So surgery. Here is how it went. It is pretty unfiltered. It's really hard to talk about so it might seem a bit cold at some points but I tried to be accurate. Also, as it is unfiltered there is medical stuff (including poop and catheters) as well as cursing. There, you've been warned.
I couldn't sleep the night of the 4th. I was up just scared and stressed, watching Frasier on Netflix, screwing around on Facebook. My little sister called me at 3:45AM my time, 6:45AM her time while she was up with my nephew for a feeding. We chatted a bit, said I love you. I tried to get some sleep. I got about max 40 minutes before my alarm went off to be at the hospital at 5AM. I shook my husband awake. Threw on the clothes I had set out for myself when I had packed my hospital bag the night before. Brushed my teeth. Waited for him to finish taking our 2 pups out. Snuggled the crap out of our dogs and kissed them. Grabbed my stuff and we drove the 5 minute drive to hospital.
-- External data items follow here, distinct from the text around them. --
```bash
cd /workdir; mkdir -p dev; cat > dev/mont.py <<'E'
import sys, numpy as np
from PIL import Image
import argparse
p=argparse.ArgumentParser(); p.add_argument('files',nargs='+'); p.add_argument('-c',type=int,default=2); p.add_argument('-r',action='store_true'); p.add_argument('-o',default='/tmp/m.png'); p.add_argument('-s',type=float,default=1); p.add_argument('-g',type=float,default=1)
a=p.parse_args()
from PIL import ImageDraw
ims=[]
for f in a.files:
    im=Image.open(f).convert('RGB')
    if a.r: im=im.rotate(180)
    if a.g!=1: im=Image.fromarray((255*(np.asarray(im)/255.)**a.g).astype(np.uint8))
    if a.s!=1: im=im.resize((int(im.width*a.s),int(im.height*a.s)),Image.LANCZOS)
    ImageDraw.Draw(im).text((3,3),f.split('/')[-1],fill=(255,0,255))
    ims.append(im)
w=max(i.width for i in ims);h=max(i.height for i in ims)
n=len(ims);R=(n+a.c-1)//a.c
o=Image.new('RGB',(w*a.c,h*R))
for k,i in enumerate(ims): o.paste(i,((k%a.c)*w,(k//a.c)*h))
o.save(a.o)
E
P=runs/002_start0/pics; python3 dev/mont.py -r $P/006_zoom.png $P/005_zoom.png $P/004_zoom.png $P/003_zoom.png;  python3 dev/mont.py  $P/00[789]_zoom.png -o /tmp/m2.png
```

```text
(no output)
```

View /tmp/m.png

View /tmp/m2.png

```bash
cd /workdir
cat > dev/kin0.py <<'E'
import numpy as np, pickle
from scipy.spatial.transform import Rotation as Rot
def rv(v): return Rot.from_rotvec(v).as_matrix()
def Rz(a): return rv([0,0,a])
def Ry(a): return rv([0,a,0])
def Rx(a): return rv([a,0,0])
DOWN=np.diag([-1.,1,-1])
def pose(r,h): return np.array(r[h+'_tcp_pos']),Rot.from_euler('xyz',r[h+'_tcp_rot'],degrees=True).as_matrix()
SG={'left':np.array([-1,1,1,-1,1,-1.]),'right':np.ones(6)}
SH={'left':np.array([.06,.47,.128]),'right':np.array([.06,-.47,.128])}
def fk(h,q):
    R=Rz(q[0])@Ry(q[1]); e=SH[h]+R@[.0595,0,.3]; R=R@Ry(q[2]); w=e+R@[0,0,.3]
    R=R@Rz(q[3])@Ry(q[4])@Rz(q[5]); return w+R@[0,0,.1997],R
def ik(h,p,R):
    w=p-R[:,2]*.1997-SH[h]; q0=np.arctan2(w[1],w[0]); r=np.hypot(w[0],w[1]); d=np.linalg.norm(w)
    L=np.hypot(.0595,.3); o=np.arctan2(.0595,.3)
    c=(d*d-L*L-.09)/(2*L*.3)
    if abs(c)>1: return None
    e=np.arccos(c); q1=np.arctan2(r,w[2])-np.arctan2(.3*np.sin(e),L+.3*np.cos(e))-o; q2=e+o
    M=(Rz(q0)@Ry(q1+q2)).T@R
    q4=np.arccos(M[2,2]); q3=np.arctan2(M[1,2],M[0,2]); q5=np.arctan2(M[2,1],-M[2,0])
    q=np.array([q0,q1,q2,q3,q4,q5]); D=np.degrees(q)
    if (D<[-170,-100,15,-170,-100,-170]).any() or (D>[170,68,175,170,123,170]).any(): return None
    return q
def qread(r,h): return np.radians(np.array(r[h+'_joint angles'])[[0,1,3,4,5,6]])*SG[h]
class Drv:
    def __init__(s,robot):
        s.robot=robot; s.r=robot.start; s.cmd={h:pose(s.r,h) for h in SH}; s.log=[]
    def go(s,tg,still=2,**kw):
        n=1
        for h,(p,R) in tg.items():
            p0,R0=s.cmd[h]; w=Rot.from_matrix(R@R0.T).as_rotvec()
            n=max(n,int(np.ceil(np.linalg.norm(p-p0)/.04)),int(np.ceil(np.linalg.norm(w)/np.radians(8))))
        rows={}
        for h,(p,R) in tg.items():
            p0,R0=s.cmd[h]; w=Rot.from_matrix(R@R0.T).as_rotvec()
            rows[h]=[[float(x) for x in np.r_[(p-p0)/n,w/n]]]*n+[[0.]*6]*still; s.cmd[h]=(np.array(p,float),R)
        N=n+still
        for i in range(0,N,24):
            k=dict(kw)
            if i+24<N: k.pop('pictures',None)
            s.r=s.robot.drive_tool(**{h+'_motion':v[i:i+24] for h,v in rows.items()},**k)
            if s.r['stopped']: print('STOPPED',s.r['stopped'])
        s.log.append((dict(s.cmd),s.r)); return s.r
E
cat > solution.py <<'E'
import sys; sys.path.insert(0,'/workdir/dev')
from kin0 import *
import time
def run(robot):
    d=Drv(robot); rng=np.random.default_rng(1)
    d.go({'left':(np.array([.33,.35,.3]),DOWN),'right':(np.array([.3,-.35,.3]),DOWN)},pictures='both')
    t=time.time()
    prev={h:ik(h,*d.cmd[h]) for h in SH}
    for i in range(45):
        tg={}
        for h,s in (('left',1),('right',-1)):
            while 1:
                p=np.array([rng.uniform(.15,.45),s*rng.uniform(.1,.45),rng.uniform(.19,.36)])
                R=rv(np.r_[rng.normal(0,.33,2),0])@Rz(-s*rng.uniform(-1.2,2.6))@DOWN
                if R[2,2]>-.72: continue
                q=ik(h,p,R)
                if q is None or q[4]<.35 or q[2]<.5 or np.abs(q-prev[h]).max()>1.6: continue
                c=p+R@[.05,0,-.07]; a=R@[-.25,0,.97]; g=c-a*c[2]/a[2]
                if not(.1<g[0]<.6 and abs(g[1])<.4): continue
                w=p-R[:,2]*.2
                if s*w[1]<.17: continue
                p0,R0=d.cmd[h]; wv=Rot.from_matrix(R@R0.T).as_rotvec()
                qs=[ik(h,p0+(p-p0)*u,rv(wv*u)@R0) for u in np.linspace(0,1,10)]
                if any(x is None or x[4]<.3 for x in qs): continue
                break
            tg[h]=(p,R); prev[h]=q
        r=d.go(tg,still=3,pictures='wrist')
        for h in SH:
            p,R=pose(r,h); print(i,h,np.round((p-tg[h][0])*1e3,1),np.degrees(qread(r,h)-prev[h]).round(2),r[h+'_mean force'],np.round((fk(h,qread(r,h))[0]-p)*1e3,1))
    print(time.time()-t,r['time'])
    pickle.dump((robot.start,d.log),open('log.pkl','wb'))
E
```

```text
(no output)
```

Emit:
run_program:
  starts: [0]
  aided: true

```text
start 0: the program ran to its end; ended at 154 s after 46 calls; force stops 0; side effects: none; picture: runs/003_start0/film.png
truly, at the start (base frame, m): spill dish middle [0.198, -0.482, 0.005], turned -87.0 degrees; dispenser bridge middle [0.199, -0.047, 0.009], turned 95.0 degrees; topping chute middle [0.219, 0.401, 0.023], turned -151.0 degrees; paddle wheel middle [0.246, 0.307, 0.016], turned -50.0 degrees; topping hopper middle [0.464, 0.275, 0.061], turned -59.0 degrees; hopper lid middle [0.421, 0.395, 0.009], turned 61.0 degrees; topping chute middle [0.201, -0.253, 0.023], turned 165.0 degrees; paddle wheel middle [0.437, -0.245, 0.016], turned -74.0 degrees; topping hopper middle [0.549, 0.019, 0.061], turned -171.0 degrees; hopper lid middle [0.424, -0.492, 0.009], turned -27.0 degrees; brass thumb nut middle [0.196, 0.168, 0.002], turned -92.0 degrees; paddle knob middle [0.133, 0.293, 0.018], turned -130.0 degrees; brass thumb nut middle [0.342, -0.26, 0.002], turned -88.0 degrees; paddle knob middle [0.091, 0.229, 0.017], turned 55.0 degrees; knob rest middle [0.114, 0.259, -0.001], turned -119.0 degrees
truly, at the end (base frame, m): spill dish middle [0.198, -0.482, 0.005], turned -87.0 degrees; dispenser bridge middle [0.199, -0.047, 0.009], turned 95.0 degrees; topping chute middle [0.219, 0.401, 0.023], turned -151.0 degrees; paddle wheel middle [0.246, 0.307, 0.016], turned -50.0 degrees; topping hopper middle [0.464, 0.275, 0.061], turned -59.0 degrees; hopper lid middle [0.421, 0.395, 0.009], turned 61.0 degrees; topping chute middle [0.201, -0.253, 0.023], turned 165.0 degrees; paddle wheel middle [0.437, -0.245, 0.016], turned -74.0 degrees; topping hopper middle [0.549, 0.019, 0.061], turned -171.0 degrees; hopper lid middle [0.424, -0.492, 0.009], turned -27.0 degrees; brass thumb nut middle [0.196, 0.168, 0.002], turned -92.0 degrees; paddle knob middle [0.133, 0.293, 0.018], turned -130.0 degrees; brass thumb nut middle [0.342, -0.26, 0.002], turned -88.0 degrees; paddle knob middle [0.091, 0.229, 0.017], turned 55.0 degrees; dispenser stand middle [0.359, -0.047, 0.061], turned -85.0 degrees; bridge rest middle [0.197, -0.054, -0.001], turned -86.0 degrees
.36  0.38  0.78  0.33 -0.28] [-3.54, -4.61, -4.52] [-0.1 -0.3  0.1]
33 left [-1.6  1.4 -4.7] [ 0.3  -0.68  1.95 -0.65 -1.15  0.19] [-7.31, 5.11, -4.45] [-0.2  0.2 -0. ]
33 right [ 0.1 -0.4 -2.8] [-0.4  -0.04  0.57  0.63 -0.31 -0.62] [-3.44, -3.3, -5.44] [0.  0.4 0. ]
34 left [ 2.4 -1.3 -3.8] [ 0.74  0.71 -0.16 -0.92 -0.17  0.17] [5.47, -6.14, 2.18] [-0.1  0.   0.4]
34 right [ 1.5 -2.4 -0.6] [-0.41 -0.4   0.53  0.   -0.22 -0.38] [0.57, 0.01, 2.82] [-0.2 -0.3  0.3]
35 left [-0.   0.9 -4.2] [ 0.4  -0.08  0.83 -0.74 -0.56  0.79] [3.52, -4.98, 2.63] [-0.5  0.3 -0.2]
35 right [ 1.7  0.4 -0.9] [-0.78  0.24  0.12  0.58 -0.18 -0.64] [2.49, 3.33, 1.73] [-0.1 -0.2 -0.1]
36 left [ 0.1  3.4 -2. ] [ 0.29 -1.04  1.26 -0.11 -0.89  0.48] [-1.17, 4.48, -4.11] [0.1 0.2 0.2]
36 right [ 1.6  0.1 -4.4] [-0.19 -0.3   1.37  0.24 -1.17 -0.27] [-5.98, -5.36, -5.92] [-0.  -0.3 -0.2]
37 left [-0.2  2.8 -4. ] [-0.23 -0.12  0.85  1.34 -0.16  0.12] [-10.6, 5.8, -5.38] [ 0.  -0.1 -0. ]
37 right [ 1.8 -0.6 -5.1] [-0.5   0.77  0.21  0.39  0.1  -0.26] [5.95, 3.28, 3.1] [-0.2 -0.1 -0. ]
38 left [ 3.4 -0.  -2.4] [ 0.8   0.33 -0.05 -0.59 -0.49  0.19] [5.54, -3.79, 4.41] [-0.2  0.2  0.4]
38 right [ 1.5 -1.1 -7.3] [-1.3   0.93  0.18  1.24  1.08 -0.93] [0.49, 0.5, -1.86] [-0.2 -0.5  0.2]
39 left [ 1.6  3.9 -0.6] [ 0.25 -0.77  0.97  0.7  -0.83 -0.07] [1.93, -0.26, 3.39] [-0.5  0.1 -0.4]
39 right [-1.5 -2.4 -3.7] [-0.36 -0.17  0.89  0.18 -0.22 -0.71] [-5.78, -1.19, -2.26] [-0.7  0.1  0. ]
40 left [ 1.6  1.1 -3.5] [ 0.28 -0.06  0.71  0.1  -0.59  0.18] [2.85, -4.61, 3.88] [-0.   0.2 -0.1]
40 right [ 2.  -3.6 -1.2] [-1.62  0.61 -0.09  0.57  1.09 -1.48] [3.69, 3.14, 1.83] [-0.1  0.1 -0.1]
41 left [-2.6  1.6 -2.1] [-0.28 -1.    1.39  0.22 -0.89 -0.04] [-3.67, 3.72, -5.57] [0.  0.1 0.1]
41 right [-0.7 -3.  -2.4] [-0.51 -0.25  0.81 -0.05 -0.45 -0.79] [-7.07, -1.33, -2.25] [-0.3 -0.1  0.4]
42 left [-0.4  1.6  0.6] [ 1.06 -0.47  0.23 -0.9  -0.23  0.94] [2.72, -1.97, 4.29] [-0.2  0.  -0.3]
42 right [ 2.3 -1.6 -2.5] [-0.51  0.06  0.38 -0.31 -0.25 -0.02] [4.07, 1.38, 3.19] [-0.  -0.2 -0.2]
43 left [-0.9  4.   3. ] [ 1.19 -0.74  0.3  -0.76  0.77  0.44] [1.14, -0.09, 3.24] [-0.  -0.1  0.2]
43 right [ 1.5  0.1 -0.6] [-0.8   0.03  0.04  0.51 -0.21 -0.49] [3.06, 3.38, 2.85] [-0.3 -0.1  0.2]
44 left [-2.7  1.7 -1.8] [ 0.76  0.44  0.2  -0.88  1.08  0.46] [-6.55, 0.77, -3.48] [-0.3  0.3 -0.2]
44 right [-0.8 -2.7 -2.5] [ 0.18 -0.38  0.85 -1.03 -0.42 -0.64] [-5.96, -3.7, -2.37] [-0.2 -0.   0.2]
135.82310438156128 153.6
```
Joe dropped me off to sign in and register whilst he parked the car. I was the first person to sign in. Joe came in about halfway through the process of paperwork and paying $500+ for 2 days they expected me to be in the hospital. I got copies of all paperwork I signed (please if you're ever ill or hurt make sure you get a copy of EVERYTHING you sign, I mean it, keep them on file for yourself-trust someone who has been doing this for a decade). We went out to the waiting room. There was a guy my age or younger there with his father and his girlfriend. He told me he was having shoulder surgery. We chatted for a minute or two and they called him in to sign-in and register. Joe and I waited. The 3 of them came back out after he signed in. All 5 of us waited.
A nurse came and led me down to the surgery prep room. I changed into my gown and hair & feet covers. I peed in a cup to prove I wasn't pregnant for them. I got into the gurney and had blood drawn, an IV set up, nurses checked my blood pressure and my stats and logged them. Joe got to come in to be with me. Two young gals introduced themselves to us and told me they worked for some company and would be monitoring my movements of something-I was a little distracted by my mounting fear. The anesthesiologist came in and introduced himself to us and began (in the most monotone voice ever) to go through the long laundry list of what could happen to me and how I could die, then he went through his part of the procedure and left. The lead nurse during surgery came and introduced herself to us. She assured my husband she would be in constant contact with him via his cell throughout my procedure. She checked a few vitals and left. During this time shoulder guy was wheeled in and prepped and hauled off. Joe and I both were white as sheets and afraid and pretending not to be. We tried to be up beat and joke around. They then wheeled me to the last prep room before surgery.
I was right across from surgery guy and his family. He looked panicked. I tried to smile and joke. A nurse came in to talk to them, his surgeon came, he said goodbye to his family and they wheeled him off. Joe and I were alone. I told him how much I loved him, how much he means to me, how scared I was. We held each other. He was scared and pretending to be fine. He told me he loved me. We went over the phone tree of who to call with updates. We laughed at the silly posters about hand washing in the room. My surgeon came in. Dr. Lanman looked over my stats and we chatted briefly. He went to go see what was taking so long. Joe and I held hands tightly. I started to cry but choked it back. Facing my mortality is NOT what I wanted to be doing at 28. I grabbed Joe and hugged him. The nurse came to wheel me in to the OR, I hugged and kissed Joe and told him I loved him, he said the same. I was wheeled across the hall to my OR.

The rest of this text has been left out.